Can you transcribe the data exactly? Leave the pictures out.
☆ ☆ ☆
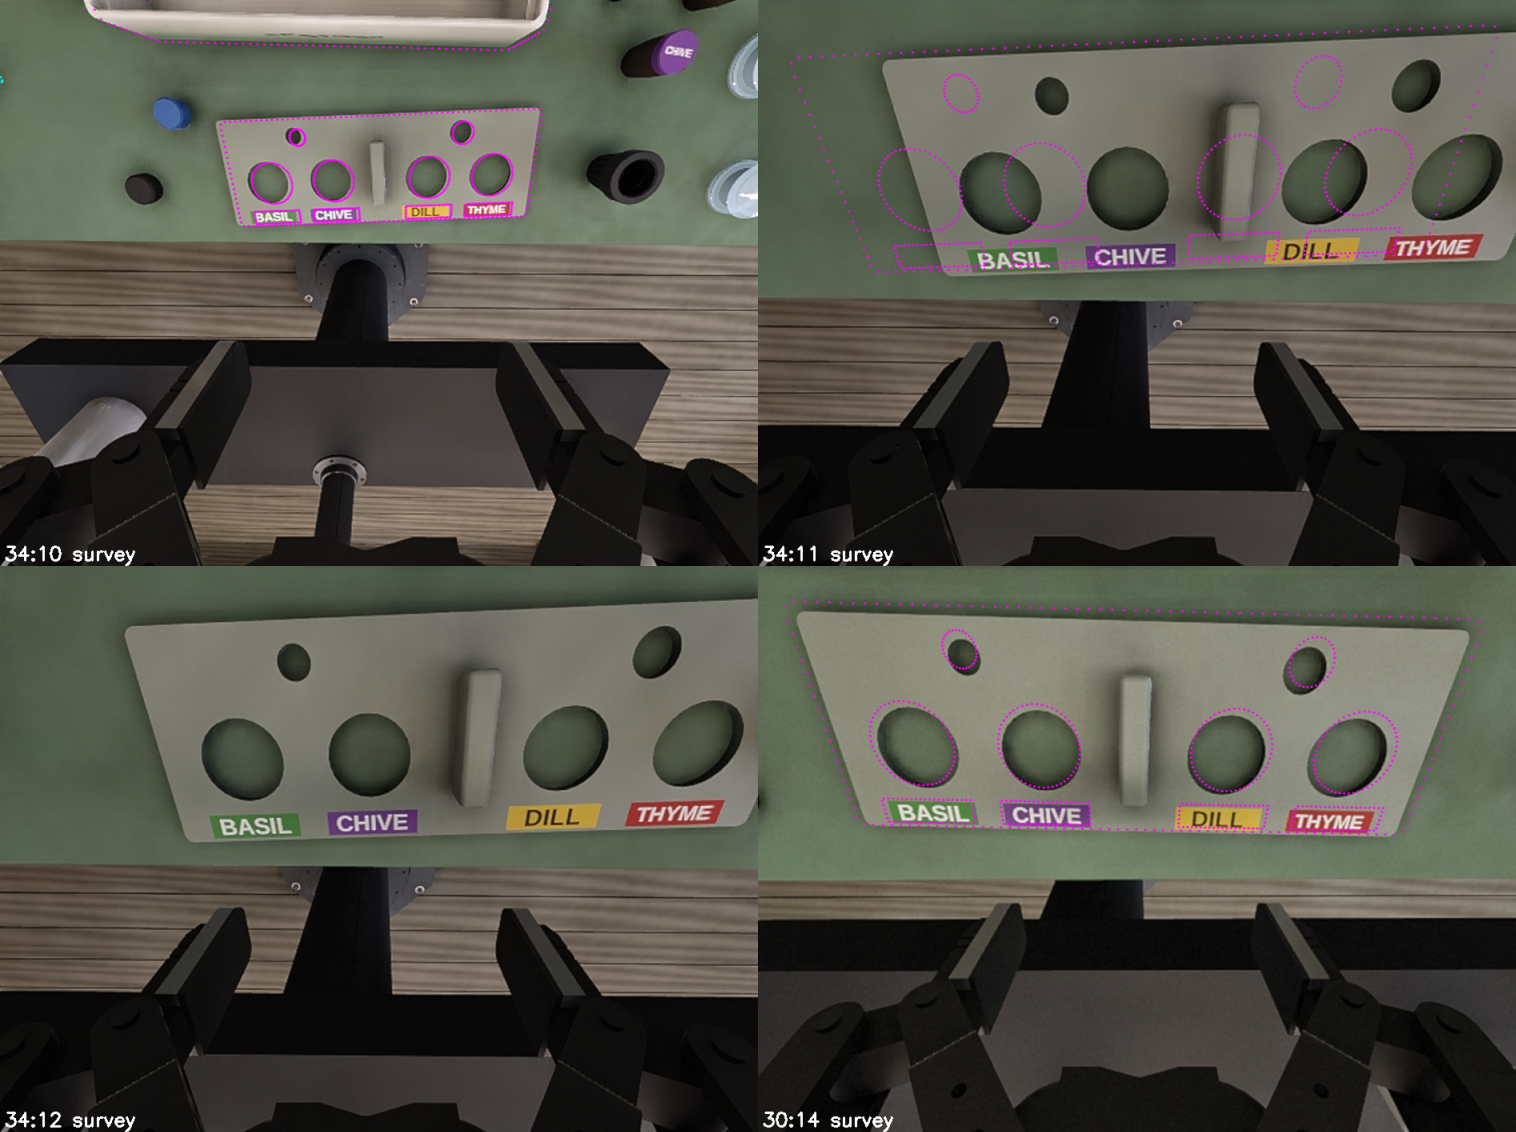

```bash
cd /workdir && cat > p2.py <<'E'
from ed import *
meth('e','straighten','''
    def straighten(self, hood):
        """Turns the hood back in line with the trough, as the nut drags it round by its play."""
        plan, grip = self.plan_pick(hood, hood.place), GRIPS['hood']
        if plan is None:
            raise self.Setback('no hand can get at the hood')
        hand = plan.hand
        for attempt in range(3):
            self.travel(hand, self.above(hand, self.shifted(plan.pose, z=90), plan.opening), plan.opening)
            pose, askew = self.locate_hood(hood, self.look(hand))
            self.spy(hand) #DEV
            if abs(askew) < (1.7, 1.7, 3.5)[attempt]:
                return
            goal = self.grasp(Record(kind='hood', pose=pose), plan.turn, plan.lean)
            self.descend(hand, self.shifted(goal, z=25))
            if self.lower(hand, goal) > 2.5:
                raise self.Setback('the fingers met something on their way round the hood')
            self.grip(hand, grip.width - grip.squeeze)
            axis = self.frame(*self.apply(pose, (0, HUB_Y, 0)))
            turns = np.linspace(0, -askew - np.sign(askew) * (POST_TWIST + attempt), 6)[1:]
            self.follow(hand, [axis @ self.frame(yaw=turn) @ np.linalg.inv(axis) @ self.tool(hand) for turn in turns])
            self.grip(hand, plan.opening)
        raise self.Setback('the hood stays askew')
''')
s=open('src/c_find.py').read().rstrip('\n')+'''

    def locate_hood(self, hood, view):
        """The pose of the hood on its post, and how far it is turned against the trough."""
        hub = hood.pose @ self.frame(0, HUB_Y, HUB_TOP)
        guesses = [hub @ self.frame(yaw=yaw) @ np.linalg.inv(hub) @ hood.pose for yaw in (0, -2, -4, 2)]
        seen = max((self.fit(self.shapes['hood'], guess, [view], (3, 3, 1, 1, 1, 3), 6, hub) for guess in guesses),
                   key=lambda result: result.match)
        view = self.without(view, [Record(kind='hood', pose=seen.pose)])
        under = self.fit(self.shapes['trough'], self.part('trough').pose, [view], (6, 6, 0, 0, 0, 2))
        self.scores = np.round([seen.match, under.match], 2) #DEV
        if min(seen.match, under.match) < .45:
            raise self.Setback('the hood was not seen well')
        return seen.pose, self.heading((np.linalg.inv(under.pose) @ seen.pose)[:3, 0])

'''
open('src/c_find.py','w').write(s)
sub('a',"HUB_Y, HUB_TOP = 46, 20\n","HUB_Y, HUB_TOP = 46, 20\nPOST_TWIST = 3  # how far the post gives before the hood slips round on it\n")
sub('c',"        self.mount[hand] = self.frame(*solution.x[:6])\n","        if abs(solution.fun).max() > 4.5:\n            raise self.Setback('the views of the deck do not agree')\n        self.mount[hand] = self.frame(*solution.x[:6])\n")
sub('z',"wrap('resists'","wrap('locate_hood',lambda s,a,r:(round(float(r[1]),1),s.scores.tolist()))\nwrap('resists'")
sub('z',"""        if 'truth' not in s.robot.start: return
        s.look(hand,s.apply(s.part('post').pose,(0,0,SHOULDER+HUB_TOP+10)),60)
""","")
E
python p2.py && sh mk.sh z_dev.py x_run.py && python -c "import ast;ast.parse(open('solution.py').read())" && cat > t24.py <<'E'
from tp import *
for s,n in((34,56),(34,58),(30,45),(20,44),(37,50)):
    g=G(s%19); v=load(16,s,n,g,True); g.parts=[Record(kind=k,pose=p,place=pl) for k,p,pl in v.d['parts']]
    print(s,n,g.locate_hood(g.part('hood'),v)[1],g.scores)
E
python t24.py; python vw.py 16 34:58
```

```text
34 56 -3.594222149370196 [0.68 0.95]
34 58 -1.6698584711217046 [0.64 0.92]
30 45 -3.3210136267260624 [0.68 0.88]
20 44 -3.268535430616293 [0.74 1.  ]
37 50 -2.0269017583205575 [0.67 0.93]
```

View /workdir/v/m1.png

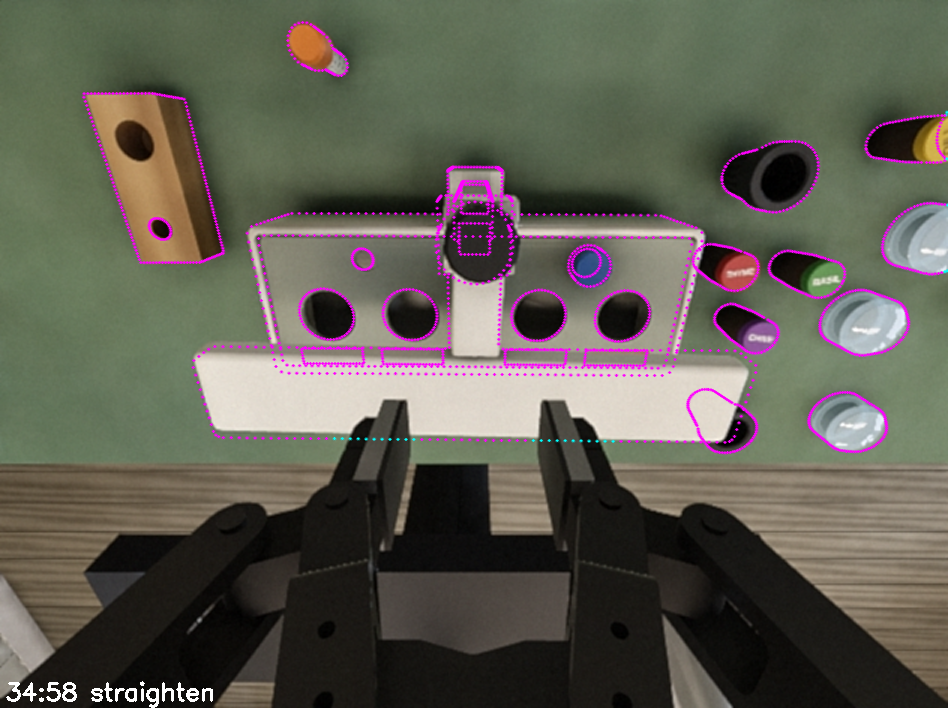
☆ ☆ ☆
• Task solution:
```bash
cd /workdir && cat > p2.py <<'E'
from ed import *
meth('e','straighten','''
    def straighten(self, hood):
        """Turns the hood back in line with the trough, as the nut drags it round by its play."""
        plan, grip = self.plan_pick(hood, hood.place), GRIPS['hood']
        if plan is None:
            raise self.Setback('no hand can get at the hood')
        hand = plan.hand
        for attempt in range(3):
            self.travel(hand, self.above(hand, self.shifted(plan.pose, z=90), plan.opening), plan.opening)
            pose, askew = self.locate_hood(hood, self.look(hand))
            self.spy(hand) #DEV
            if abs(askew) < (1.7, 1.7, 3.5)[attempt]:
                return
            goal = self.grasp(Record(kind='hood', pose=pose), plan.turn, plan.lean)
            self.descend(hand, self.shifted(goal, z=25))
            if self.lower(hand, goal) > 2.5:
                raise self.Setback('the fingers met something on their way round the hood')
            self.grip(hand, grip.width - grip.squeeze)
            axis = self.frame(*self.apply(pose, (0, HUB_Y, 0)))
            turns = np.linspace(0, -askew - np.sign(askew) * (POST_TWIST + attempt), 6)[1:]
            self.follow(hand, [axis @ self.frame(yaw=turn) @ np.linalg.inv(axis) @ self.tool(hand) for turn in turns])
            self.grip(hand, plan.opening)
        raise self.Setback('the hood stays askew')
''')
s=open('src/c_find.py').read().rstrip('\n')+'''

    def locate_hood(self, hood, view):
        """The pose of the hood on its post, and how far it is turned against the trough."""
        hub = hood.pose @ self.frame(0, HUB_Y, HUB_TOP)
        guesses = [hub @ self.frame(yaw=yaw) @ np.linalg.inv(hub) @ hood.pose for yaw in (0, -2, -4, 2)]
        seen = max((self.fit(self.shapes['hood'], guess, [view], (3, 3, 1, 1, 1, 3), 6, hub) for guess in guesses),
                   key=lambda result: result.match)
        view = self.without(view, [Record(kind='hood', pose=seen.pose)])
        under = self.fit(self.shapes['trough'], self.part('trough').pose, [view], (6, 6, 0, 0, 0, 2))
        self.scores = np.round([seen.match, under.match], 2) #DEV
        if min(seen.match, under.match) < .45:
            raise self.Setback('the hood was not seen well')
        return seen.pose, self.heading((np.linalg.inv(under.pose) @ seen.pose)[:3, 0])

'''
open('src/c_find.py','w').write(s)
sub('a',"HUB_Y, HUB_TOP = 46, 20\n","HUB_Y, HUB_TOP = 46, 20\nPOST_TWIST = 3  # how far the post gives before the hood slips round on it\n")
sub('c',"        self.mount[hand] = self.frame(*solution.x[:6])\n","        if abs(solution.fun).max() > 4.5:\n            raise self.Setback('the views of the deck do not agree')\n        self.mount[hand] = self.frame(*solution.x[:6])\n")
sub('z',"wrap('resists'","wrap('locate_hood',lambda s,a,r:(round(float(r[1]),1),s.scores.tolist()))\nwrap('resists'")
sub('z',"""        if 'truth' not in s.robot.start: return
        s.look(hand,s.apply(s.part('post').pose,(0,0,SHOULDER+HUB_TOP+10)),60)
""","")
E
python p2.py && sh mk.sh z_dev.py x_run.py && python -c "import ast;ast.parse(open('solution.py').read())" && cat > t24.py <<'E'
from tp import *
for s,n in((34,56),(34,58),(30,45),(20,44),(37,50)):
    g=G(s%19); v=load(16,s,n,g,True); g.parts=[Record(kind=k,pose=p,place=pl) for k,p,pl in v.d['parts']]
    print(s,n,g.locate_hood(g.part('hood'),v)[1],g.scores)
E
python t24.py; python vw.py 16 34:58
```

```text
34 56 -3.594222149370196 [0.68 0.95]
34 58 -1.6698584711217046 [0.64 0.92]
30 45 -3.3210136267260624 [0.68 0.88]
20 44 -3.268535430616293 [0.74 1.  ]
37 50 -2.0269017583205575 [0.67 0.93]
```

View /workdir/v/m1.png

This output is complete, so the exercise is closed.